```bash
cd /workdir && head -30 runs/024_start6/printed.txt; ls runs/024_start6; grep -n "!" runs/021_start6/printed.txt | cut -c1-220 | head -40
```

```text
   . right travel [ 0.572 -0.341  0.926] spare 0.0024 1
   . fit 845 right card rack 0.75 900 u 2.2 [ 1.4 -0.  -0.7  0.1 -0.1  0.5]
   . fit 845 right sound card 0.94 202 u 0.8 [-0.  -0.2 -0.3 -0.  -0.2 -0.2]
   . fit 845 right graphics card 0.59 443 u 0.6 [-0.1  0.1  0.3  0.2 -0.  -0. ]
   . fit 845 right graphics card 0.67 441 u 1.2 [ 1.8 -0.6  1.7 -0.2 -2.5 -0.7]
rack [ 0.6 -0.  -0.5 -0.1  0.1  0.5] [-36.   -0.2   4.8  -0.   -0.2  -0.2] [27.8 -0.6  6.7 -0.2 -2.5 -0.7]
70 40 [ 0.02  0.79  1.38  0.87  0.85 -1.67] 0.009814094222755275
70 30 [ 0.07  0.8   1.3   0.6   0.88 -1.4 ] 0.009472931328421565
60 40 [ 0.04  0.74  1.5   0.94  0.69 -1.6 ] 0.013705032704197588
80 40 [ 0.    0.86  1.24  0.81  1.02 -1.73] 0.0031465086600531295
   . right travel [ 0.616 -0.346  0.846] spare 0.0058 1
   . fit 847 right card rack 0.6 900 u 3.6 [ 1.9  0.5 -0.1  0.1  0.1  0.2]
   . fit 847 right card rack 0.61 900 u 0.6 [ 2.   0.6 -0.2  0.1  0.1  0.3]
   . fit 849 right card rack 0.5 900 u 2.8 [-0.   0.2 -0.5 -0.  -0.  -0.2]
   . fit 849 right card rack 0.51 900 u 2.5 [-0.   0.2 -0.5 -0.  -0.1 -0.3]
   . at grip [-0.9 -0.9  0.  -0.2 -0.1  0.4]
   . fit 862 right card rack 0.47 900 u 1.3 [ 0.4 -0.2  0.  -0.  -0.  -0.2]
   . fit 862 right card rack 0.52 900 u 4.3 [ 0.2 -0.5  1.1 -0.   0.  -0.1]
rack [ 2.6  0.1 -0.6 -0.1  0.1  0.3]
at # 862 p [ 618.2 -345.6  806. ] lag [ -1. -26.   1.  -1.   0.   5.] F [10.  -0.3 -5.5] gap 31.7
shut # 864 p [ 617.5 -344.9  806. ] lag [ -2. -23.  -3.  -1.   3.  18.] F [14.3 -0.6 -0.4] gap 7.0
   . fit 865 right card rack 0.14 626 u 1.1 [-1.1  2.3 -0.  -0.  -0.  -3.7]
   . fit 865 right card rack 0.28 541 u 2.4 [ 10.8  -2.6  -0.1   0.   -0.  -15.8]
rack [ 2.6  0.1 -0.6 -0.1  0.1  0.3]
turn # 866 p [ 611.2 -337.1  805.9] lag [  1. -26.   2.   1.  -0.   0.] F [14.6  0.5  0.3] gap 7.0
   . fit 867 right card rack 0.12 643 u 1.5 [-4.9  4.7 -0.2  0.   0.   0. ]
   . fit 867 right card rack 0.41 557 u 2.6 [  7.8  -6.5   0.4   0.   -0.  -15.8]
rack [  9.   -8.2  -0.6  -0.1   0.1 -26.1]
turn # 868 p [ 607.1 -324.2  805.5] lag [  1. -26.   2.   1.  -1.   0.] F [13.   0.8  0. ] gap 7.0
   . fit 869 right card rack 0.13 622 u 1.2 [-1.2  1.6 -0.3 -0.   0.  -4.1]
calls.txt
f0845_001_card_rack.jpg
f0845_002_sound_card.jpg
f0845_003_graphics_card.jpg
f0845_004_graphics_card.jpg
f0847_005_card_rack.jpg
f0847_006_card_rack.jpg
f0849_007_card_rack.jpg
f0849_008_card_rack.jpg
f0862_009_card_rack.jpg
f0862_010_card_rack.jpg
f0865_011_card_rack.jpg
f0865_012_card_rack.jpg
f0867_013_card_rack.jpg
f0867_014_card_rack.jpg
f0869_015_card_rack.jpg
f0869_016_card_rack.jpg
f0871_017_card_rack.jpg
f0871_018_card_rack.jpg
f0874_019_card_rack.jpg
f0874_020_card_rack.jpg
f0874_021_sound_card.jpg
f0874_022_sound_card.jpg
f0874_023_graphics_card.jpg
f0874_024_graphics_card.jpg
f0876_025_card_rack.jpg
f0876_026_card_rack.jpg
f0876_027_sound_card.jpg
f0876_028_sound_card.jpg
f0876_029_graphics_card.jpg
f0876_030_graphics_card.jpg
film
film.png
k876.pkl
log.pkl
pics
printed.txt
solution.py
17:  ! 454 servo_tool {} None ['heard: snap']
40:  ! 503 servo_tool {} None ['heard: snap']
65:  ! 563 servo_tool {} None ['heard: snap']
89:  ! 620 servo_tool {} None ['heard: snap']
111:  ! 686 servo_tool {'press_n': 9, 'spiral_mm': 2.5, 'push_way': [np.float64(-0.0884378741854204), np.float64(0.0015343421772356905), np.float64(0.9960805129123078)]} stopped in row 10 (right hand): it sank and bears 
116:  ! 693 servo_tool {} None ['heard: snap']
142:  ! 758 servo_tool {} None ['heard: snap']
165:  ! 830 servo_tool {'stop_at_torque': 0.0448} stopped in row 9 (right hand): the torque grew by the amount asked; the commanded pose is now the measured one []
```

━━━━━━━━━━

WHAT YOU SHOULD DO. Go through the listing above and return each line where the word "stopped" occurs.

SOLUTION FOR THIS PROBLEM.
111:  ! 686 servo_tool {'press_n': 9, 'spiral_mm': 2.5, 'push_way': [np.float64(-0.0884378741854204), np.float64(0.0015343421772356905), np.float64(0.9960805129123078)]} stopped in row 10 (right hand): it sank and bears 
165:  ! 830 servo_tool {'stop_at_torque': 0.0448} stopped in row 9 (right hand): the torque grew by the amount asked; the commanded pose is now the measured one []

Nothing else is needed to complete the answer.